“小月,我们要趁着天亮之前赶紧把后备箱的东西准备好,否则天亮我们就更难下去了。”
顾长安的话将我的思绪给拉了回来,“准备什么?”
“你去后备箱拿八卦镜,五帝铜钱,蜡烛,还有墨汁,朱砂,三张红纸,三张黄纸,三尺六红布,三尺六黄布,草香一捆,然后放到后座上,剩下的交给我。”
或许是他说的语速过快,也或许是因为我没有接触过这些东西,所以没有记住。
顾长安只好再次重复一遍,我这才赶紧下车去拿。
车外已经回归了平静,至于那个树林里还有没有那个深坑,以及深坑里的死蛇,这个我就不知道了。
尽管外面风平浪静,我还是以最快的速度回到了车内,并且把他让我拿的东西放在了后座。
也幸亏这个车足够大,虽然不是什么顶级豪车,可后座的空间也很宽敞了。
只见顾长安先是平铺了一张黄纸,然后把我拿过来的朱砂放在一个墨碟里,再咬破了他自己的食指,将血滴在了朱砂上面。
我看到他咬破自己手指的时候面不改色,不由得心里一紧,他们都是对自己这么狠的吗?
调好了朱砂墨之后,顾长安又拿出一根干净的毛笔,蘸着朱砂墨在黄纸上来回比划,画得好像是符,但我也看不懂。
因为这黄纸和他之前用来画符的黄纸不太一样,这黄纸就好像那三尺六红布似的那么大,所以他画的符也特别大。
就这样,顾长安给这三张偌大的黄纸,用他自己的血合成的朱砂墨,都画上了那些我看不懂的符,又让我依次摆放在前座上晾着。
画完了黄纸的,接着来就是那些红纸了。
和之前的黄纸一样,也是平铺在桌子上。
偌大的红纸上,顾长安这次用的也是干净的毛笔,但蘸的还是墨汁,画的也还是符。
不过我虽然不懂,却看得出来,和刚刚那个黄纸上画的完全不一样。
我也不敢打断他,就只能这么看着,他让我帮忙做什么我就做什么!
最后就是那三尺六红布,还有三尺六黄布,也依次被他画符的画符,写字的写字,只是全程我这个观众是真的看不懂罢了!

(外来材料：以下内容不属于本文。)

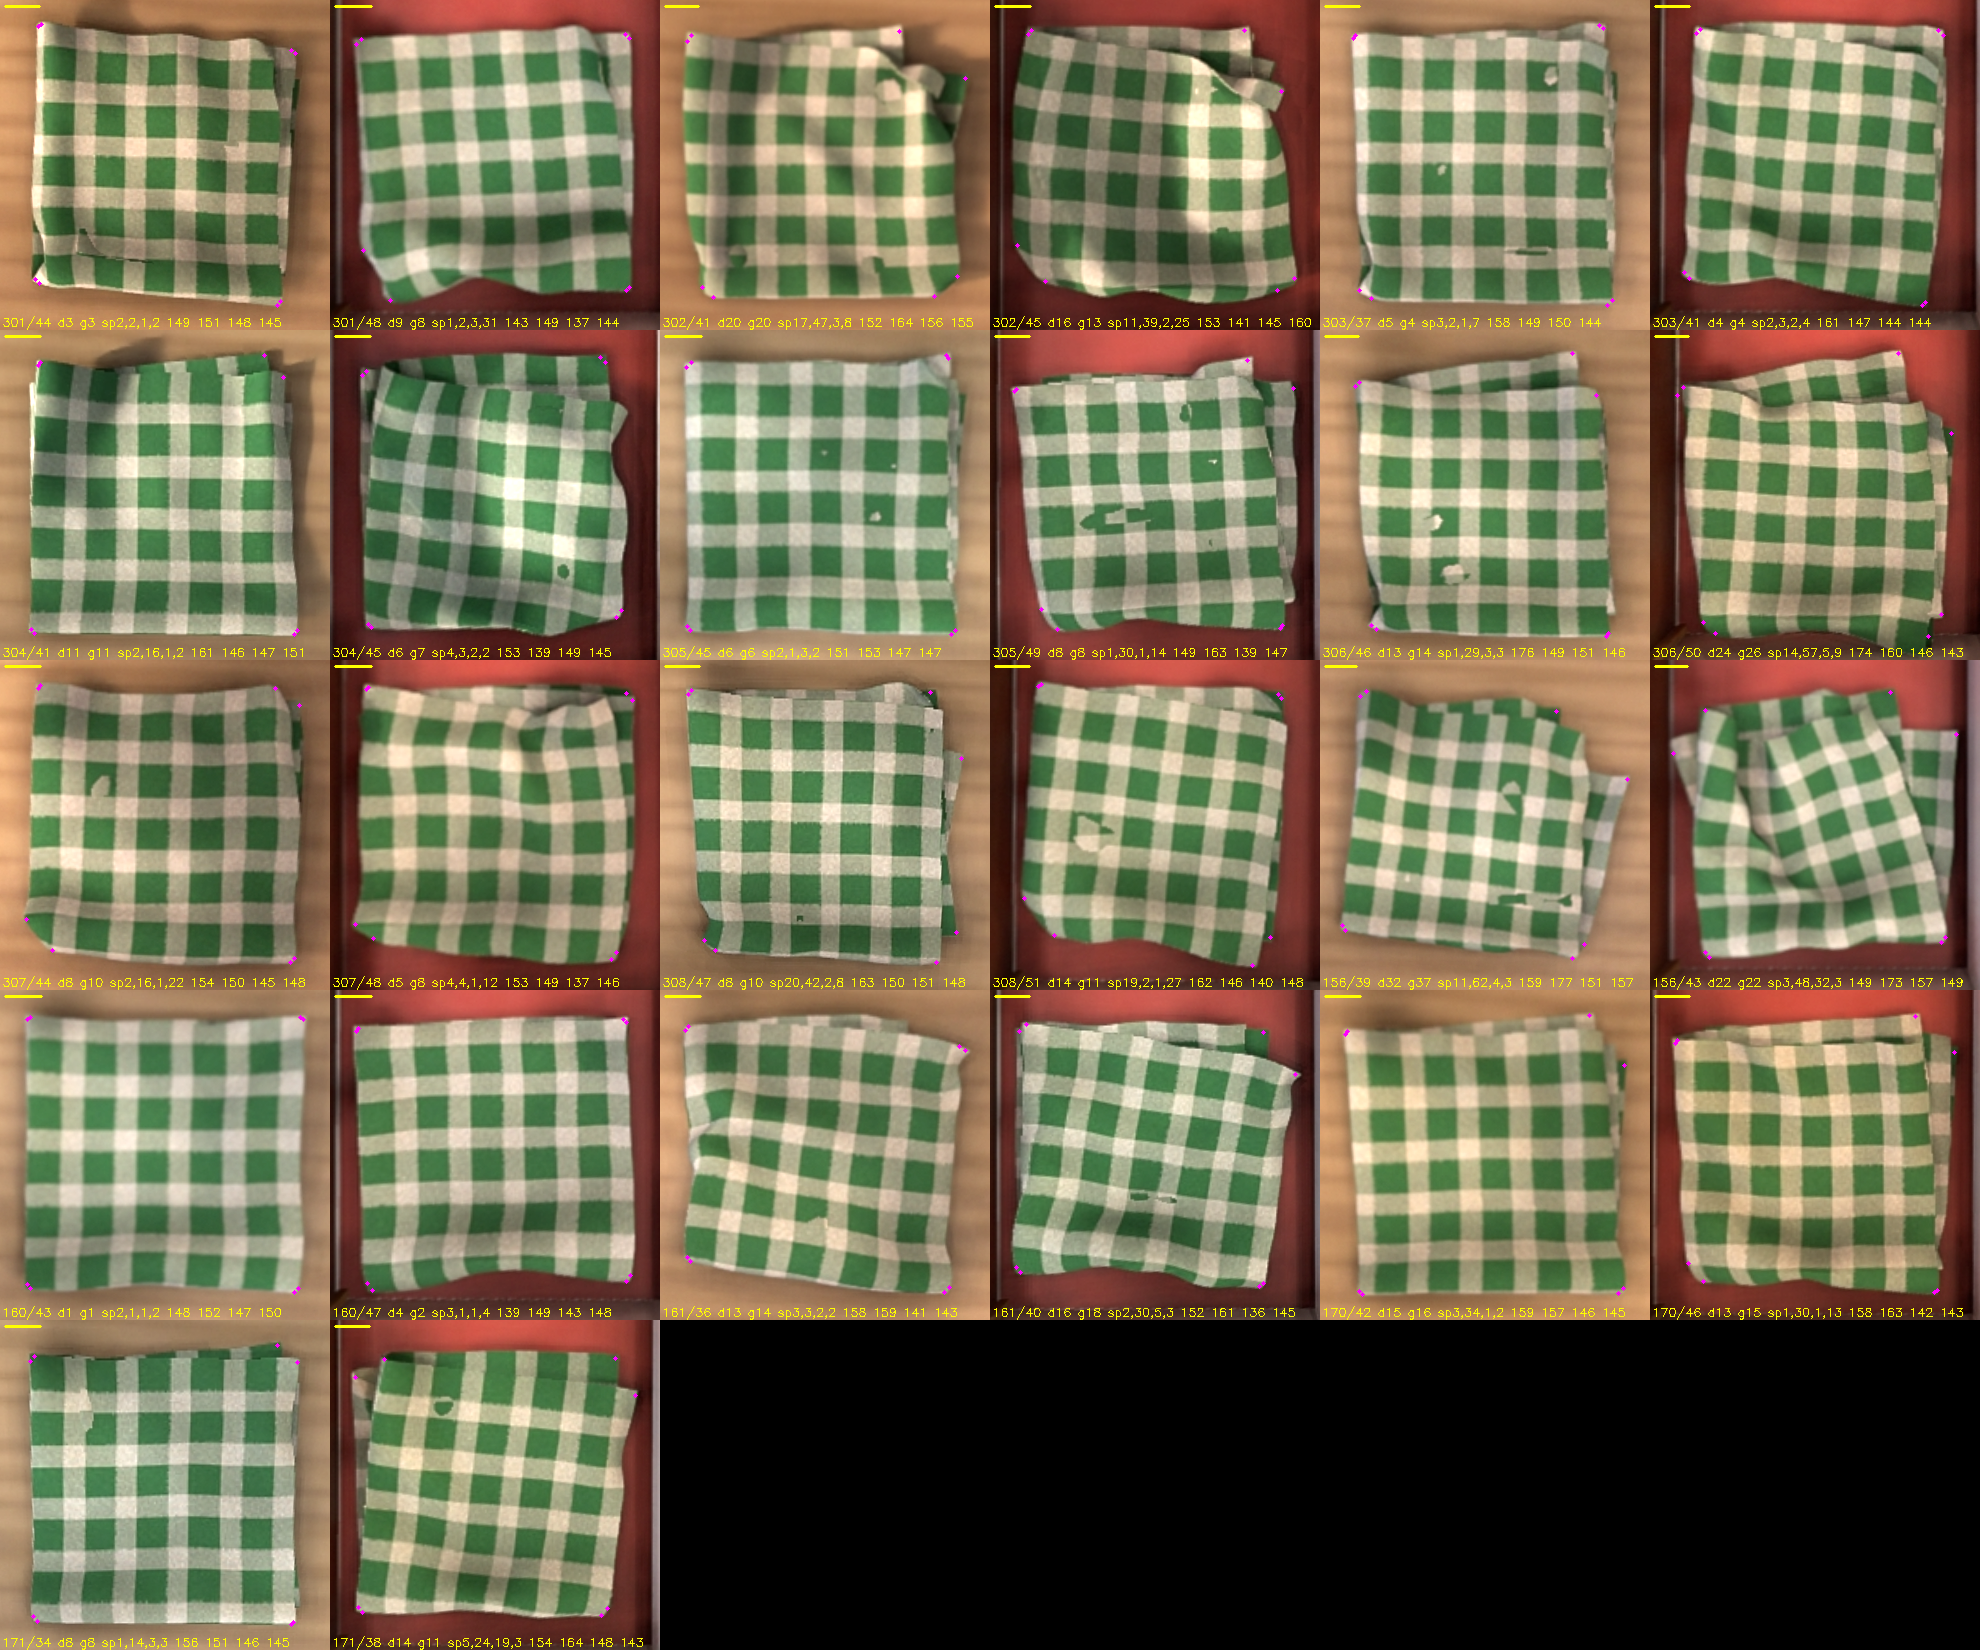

等把这一切安排好了以后,顾长安这才挨个把这些东西叠放在一起,红布和黄布在最底下,黄纸和红纸在上面,还有那些草香,也全都把它们拆开平铺在了这些纸和布上面,最后又把这些东西包裹成一个正方形的包裹,平平稳稳的放在了后座的座椅上。
看着他这一切忙完,我也是松了一口气。
“完事了?”
顾长安缓缓抬起头来,我这才看到,他额头上已经冒出一层细密的汗珠了。
“这东西你不要碰,等我下车一趟。”
顾长安说完就打开了车门走了下去。
我则是一脸懵,根本不知道他要做什么?
这好像还是我第一次经历这种事,应该说,顾长安是我接触的第一个道士。
哦,不对,他不是道士,而是猎妖师。
顾长安下车之后就站在了西北角的位置上,双手合十,又回头嘱咐我一句千万不能说话,紧接着,嘴里念念有词的,像是咒语一般,我被他念叨得直头皮发麻。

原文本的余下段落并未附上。